Pierre Clouseau had been a loser for most of his life. Everything he touched it seemed, turn to mold. It seemed that he was fated to stay in the shadow of his bumbling brother, Inspector Jacques Clouseau. His brother could step in crap and come out smelling like a rose. Pierre, on the other hand, would pick the rose that a cow had just crapped on.
~ After their schooling days, they went their separate ways. Jacques had pursued a career in law enforcement and had become quite famous. Pierre, meanwhile had drifted from one failed endeavor to another venture and another.
~ At one time he was a Pachydermologist, but that business soon folded. Apparently there were not many of the elephants looking for plastic surgery or liposuction. He bought a partnership in a camel racing track after the first debacle. He learned rather quickly that there wasn't much interest in thoroughbred camels. Few ever came out to watch the camel races.
~ He once had the idea that he would have success building docks for all those wealthy yacht owners. Pulling up stakes, he left home headed for the Boondocks. Once he had arrived there, he was dismayed to learn that there was no need for docks there. The people there didn't even own boats and therefore had no marinas where a dock could be put to use. His next venture was into the culinary field. His specialty however, was not well received. It seemed that no one wanted his piping hot vichyssoise, preferring it cold.
~ Another time he tried to garner fame by attempting to take credit for the invention of the Internet. He gave up on that idea when he learned that Al Gore had beaten him to it. His one big chance at success was at hand once, but he let it slip through his fingers. Trying to find a cure for hangnail one day in his make-shift laboratory, he found a chemical process whereby iron could be changed into gold. Assuming that if he had figured it out, someone else would have done so already, he threw away his formulae and notes. He soon completely forgot how he had done it in the first place.
~ He later realized that the ability to create gold so easily would have upset the world's economy. Even though no one knew of his discovery, he took solace in the fact that he had saved the very financial fiber of the globe.

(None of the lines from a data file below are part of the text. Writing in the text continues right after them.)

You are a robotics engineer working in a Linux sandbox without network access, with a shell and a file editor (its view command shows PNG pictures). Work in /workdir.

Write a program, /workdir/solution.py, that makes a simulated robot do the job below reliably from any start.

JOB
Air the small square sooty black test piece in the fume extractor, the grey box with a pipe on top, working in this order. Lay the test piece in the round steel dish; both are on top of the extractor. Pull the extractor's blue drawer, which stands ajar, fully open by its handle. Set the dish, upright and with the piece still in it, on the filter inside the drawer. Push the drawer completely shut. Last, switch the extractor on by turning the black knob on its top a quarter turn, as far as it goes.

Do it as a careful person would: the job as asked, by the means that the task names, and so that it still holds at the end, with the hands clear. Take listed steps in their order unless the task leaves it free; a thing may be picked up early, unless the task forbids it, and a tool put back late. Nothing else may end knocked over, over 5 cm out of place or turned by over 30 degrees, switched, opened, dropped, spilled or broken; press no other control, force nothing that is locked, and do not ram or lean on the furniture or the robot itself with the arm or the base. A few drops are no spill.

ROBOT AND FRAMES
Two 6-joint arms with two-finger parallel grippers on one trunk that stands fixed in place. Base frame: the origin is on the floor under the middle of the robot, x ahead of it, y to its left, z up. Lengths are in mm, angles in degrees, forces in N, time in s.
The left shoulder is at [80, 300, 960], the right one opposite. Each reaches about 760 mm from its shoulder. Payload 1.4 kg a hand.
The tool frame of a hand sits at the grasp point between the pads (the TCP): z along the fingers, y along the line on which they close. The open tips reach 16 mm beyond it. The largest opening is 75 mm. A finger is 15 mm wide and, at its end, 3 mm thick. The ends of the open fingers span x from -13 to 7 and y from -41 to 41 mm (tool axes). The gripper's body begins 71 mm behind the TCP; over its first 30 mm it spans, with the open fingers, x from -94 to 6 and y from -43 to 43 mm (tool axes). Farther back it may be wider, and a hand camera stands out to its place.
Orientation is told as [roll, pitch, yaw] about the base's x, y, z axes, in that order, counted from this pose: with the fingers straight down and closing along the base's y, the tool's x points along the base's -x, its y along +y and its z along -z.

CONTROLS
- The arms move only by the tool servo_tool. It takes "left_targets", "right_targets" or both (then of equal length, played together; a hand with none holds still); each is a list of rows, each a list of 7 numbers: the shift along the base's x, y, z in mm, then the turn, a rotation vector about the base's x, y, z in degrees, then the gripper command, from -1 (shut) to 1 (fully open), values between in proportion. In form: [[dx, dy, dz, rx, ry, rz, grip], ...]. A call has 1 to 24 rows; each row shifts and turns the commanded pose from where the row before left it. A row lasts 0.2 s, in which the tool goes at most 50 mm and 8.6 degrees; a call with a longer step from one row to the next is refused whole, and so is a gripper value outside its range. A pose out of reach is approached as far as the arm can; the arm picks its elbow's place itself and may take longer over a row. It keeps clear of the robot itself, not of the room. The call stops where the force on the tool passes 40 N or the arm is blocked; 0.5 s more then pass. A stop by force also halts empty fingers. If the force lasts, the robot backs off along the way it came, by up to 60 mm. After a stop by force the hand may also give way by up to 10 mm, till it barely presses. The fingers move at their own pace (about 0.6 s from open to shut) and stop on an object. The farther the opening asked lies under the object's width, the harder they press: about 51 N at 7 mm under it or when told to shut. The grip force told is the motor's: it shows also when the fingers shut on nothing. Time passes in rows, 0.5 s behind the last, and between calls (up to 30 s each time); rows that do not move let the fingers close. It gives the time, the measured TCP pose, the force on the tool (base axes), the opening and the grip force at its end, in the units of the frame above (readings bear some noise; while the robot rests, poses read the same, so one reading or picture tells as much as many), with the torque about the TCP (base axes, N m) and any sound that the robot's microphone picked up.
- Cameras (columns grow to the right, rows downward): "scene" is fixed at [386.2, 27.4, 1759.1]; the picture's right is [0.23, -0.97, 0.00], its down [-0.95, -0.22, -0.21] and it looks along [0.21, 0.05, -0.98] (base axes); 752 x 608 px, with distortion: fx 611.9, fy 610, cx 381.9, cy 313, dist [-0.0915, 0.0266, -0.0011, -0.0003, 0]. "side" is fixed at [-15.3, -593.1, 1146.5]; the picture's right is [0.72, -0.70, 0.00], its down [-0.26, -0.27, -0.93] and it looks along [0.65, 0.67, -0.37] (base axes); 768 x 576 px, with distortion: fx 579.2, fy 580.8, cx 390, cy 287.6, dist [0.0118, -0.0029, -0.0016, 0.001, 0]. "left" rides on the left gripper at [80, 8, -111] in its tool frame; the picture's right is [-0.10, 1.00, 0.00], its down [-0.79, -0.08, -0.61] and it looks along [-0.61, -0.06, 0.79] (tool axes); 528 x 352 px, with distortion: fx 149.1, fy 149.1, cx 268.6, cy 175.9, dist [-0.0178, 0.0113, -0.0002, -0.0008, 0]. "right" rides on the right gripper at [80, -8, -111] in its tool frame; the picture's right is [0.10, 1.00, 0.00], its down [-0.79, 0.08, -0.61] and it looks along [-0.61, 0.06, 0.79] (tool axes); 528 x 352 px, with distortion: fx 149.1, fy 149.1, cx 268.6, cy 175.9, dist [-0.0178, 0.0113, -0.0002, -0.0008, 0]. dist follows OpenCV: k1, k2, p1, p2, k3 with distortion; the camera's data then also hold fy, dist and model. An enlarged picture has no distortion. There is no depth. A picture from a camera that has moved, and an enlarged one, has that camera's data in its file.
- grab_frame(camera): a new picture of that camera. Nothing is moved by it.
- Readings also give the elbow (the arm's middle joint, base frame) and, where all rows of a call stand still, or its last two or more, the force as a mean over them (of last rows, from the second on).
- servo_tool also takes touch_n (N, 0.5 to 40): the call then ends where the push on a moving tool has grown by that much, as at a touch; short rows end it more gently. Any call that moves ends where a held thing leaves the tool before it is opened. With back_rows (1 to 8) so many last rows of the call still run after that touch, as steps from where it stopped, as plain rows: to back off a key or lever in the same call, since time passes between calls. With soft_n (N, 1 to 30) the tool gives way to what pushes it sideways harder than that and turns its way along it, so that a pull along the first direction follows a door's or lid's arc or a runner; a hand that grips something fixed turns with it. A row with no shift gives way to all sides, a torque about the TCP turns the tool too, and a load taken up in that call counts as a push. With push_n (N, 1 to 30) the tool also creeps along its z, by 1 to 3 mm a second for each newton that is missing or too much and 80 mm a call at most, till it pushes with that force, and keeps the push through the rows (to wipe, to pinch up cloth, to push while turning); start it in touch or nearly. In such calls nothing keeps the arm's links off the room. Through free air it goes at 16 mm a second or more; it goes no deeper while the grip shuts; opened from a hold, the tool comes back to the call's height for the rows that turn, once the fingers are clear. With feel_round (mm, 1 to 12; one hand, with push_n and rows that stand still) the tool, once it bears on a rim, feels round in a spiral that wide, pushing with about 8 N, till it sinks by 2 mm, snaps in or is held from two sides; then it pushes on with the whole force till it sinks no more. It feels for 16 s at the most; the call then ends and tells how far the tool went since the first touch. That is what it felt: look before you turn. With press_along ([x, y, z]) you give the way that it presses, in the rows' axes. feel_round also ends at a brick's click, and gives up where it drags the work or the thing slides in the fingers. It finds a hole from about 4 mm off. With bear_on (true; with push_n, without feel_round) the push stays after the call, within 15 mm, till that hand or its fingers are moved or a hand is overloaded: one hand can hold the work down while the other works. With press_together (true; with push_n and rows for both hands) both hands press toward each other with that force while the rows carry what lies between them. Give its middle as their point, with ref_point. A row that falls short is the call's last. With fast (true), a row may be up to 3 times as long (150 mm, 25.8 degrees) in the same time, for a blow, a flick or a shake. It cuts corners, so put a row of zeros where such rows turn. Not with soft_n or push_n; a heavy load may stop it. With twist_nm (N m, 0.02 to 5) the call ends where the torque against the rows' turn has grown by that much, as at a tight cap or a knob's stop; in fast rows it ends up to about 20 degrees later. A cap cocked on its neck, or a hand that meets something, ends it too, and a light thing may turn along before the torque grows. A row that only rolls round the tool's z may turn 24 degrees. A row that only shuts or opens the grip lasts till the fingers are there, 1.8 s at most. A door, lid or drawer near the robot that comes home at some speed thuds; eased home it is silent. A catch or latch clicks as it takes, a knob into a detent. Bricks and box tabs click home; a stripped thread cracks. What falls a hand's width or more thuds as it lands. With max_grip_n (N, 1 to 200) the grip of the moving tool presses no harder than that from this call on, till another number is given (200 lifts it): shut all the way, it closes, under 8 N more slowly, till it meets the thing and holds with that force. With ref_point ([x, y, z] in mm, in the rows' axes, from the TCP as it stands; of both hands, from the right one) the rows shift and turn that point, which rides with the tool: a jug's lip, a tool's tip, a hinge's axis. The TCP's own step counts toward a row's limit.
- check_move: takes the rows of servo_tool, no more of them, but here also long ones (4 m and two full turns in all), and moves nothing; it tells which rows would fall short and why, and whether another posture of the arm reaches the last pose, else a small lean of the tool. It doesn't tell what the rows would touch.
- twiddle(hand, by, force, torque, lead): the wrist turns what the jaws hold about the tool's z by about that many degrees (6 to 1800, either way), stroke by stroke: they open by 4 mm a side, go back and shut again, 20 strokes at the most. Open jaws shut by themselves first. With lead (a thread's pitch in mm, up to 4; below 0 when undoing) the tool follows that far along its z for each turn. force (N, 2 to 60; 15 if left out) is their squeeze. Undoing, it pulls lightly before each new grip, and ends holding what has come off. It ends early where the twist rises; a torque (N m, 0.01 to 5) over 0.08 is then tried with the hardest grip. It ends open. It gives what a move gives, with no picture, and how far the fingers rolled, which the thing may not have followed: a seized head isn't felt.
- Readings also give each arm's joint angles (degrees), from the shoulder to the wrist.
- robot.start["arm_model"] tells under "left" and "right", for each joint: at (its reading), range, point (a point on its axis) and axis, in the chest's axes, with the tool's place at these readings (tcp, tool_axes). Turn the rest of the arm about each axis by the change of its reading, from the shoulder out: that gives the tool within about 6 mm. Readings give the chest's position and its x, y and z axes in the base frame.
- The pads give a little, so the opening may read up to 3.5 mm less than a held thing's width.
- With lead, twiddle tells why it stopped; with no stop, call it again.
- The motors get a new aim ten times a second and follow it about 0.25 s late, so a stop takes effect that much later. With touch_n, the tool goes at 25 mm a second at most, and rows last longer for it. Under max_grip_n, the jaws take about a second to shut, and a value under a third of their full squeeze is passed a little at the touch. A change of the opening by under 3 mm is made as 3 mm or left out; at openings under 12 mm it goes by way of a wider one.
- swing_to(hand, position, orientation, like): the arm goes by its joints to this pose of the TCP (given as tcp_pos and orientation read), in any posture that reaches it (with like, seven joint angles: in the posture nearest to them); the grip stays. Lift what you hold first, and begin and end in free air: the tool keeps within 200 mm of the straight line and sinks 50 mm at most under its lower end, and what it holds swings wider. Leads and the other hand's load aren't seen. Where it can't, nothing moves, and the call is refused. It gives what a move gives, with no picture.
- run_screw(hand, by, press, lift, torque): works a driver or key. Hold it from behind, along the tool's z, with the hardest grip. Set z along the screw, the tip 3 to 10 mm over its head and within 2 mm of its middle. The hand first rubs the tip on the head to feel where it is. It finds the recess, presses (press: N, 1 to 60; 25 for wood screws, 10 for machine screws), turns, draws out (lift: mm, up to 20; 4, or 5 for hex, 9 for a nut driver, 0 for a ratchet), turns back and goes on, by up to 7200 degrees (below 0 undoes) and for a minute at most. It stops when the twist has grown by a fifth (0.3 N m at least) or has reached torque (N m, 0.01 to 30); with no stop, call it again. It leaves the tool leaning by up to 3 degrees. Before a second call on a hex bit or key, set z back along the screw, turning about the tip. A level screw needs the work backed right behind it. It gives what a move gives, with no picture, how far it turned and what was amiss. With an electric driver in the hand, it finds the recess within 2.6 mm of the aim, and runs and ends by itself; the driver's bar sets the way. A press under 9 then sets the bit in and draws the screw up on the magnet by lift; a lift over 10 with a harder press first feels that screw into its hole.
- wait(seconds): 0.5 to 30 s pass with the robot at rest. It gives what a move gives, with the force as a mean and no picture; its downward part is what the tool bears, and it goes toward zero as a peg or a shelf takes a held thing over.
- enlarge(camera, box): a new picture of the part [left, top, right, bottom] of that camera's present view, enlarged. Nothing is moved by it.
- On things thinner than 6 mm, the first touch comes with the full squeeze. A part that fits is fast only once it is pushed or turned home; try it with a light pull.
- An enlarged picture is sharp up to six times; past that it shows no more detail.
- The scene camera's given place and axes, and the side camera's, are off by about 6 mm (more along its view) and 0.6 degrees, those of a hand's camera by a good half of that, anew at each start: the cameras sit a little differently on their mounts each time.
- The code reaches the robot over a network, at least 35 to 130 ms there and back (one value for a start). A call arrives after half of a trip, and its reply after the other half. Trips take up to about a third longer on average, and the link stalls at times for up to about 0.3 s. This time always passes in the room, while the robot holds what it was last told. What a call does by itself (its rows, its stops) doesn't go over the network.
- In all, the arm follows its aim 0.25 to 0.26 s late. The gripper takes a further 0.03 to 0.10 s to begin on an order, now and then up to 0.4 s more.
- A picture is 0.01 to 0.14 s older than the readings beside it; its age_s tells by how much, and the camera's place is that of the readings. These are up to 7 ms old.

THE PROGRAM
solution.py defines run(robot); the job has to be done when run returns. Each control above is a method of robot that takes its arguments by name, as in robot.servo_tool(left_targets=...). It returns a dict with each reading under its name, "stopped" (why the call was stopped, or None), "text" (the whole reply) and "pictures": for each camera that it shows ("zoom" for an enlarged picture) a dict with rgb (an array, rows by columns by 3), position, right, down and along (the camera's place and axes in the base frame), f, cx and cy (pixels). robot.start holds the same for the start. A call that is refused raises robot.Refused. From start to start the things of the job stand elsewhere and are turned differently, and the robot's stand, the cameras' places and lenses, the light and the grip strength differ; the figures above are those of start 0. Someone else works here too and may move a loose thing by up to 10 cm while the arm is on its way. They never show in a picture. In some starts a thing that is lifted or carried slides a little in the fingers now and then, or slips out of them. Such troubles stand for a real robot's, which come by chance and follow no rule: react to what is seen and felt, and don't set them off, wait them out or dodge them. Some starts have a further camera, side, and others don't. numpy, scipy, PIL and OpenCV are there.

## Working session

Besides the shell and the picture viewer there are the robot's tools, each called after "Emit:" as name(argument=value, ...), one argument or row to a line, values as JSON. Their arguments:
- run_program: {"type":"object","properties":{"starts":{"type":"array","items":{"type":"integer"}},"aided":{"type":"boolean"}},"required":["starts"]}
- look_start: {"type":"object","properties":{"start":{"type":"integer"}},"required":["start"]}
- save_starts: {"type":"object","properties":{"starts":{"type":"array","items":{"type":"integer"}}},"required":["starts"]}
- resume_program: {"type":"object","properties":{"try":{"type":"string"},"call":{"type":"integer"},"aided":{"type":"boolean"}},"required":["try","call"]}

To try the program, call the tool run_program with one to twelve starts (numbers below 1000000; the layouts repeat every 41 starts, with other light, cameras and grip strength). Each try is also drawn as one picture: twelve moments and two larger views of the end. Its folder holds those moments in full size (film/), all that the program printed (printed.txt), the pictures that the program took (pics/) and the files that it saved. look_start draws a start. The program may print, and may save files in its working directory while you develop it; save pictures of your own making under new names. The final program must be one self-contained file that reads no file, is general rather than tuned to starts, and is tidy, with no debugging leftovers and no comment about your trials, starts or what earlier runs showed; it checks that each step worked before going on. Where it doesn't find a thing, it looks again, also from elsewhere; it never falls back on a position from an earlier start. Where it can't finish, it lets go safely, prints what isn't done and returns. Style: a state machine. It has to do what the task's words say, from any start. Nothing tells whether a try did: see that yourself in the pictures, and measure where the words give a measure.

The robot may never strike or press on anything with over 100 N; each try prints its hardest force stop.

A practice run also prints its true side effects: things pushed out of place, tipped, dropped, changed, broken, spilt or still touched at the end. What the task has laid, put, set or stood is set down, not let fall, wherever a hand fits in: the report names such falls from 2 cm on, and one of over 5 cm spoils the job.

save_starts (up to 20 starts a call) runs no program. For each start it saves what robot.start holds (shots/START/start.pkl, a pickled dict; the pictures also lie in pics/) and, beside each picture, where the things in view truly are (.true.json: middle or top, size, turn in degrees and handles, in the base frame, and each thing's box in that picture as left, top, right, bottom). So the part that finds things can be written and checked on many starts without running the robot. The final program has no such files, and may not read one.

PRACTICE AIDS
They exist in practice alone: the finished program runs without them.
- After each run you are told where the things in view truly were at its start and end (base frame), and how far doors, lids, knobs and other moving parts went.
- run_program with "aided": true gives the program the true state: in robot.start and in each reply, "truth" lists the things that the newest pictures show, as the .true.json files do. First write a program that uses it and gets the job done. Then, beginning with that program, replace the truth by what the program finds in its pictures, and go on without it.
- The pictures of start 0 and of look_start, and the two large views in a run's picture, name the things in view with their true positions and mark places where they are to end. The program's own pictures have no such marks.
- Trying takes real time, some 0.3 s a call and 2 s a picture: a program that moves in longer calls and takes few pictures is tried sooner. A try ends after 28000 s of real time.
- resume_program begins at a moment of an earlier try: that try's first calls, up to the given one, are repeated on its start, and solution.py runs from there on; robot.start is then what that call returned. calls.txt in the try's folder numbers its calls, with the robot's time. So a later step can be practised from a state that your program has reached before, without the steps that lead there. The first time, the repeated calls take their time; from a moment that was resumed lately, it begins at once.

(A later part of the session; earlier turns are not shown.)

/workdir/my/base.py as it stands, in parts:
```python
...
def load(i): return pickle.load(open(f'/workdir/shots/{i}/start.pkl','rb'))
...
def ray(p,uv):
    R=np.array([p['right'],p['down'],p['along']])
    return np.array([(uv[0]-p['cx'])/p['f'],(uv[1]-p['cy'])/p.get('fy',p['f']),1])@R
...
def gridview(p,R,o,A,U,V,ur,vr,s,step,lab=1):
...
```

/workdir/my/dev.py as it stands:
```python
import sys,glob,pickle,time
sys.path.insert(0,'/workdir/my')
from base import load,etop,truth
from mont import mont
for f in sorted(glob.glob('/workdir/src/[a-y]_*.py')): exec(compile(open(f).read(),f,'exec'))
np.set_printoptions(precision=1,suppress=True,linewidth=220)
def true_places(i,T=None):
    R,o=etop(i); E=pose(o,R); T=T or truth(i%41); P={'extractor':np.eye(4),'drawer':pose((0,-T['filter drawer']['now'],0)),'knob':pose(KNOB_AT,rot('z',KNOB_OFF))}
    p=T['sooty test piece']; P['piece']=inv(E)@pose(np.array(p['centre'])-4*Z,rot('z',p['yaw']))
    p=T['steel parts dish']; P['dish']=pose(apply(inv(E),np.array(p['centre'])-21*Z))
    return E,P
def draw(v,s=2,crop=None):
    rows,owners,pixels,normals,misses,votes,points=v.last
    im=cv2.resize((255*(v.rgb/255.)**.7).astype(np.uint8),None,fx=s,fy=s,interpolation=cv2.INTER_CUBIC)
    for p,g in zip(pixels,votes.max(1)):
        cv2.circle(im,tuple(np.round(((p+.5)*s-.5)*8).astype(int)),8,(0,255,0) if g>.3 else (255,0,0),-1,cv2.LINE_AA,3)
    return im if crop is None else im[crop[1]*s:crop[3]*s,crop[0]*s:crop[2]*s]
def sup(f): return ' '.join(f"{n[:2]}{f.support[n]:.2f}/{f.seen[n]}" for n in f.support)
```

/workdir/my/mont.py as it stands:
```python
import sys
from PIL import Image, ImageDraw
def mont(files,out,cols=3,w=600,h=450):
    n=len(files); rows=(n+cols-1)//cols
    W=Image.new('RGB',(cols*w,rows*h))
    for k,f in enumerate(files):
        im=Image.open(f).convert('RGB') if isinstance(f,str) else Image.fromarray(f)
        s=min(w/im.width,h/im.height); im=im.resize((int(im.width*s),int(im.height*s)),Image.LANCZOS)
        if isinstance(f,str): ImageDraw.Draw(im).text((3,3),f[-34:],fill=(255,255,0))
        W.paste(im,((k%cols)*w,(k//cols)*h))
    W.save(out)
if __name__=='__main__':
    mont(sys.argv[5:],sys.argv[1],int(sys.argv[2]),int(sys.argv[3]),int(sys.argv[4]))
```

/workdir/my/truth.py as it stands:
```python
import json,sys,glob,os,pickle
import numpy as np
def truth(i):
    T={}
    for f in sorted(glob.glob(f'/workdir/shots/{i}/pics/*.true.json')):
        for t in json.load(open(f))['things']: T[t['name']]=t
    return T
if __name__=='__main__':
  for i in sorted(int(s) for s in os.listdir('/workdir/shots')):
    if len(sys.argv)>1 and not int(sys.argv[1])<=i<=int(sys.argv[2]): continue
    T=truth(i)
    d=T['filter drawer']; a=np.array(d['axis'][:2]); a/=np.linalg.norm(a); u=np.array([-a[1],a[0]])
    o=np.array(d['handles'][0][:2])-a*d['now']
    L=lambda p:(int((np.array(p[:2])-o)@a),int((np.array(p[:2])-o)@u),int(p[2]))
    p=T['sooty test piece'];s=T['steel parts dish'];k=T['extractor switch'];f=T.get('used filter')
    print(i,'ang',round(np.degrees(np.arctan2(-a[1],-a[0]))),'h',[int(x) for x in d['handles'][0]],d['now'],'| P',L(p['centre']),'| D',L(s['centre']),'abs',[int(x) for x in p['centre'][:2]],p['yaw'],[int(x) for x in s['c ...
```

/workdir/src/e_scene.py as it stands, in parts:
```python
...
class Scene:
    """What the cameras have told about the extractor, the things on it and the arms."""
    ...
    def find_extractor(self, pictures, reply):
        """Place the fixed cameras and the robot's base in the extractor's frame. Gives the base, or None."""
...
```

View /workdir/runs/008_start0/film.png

~ It wasn't until he heard on the news of a terrorist takeover of a downtown skyscraper, that he realized his true calling. In a press release they had demanded, the leader of the Patriots Haj Of Oppressed Eastern Yahoos, also known as P.H.O.O.E.Y., announced that they had thirty hostages and would execute them one by one if their demands were not met. Their first demand was that Arnold Schwarzenegger, the Governor of California take voice lessons until he could properly pronounce the state he governed. The second demand was that President Bush's two daughters be sent over to have a few drinks and listen to CDs of 50 Cent and Lenny Kravitz. To prove their point they shoved one of the hostages in front of the camera and placed a rifle to his temple. It was his brother, Jacques, the world famous detective, Inspector Jacques Clouseau!
~ While the world watched in horror to see the great Pink Panther humbled, Pierre was en route to the scene. It was incredible, but he managed to slip by the four sentries posted to the lobby, and climbed the stairs to where the hostages were being held. Hiding behind a large gray cylinder, he surveyed the scene and was horrified to see that the sixteen terrorists were entertaining the hostages by singing Karaoke. The thirty hostages, his brother among them were actually tapping their feet as one did an admirable "Stairway To Heaven."
~ He realized that he was in over his head and would need help with the rescue. A female terrorist took over the microphone and started to sing a wonderful version of "Don't Sleep In the Subway." Trying to retreat, Pierre tripped on his own shoelace and fell against the cylinder. Crashing on the floor, the valve was snapped off releasing the gas.
Within minutes everyone in the room, the sixteen terrorists and the thirty hostages were rendered unconscious. He looked down at the lettering on the cylinder and saw that it was made in Mexico. It read: "Mucho Strong Sleeping Gas."
~ He went around the room gathering the terrorists' weapons. Certain that everything was secure, he picked up the phone and dialed the police headquarters to report that he had incapacitated the Phooeys. He couldn't resist when he looked over at the microphone on the floor. Making his selection, he went into a hearty version of Freddie Mercury and Queen's "We Are The Champions." Meanwhile, the four sentries immediately surrendered when the police SWAT team began approaching the building. Because he had a similar voice as his brother, the officer at headquarters had informed the force that Inspector Clouseau had subdued the terrorists.
~ Amid the cameras and the sea of microphones, a subdued Jacques Clouseau was rambling on about the fruitless attempts of evil terrorists to defeat the decent people of the world. Fearing that his brother once again was smelling like the proverbial rose, Pierre turned to help with the freed hostages. Then he heard his brother say, "And over there is the real hero here today. The man who saved us, the man in the purple suit, my brother Pierre Clouseau!"
~ It must have been something innate in the two of them, for as the two brothers were fending questions from the press, they suddenly launched themselves into song with a great rendition of "Love By The Dashboard Lights." Side by side, reveling in the applause, were the duo of the Pink Panther and the Lavender Leopard.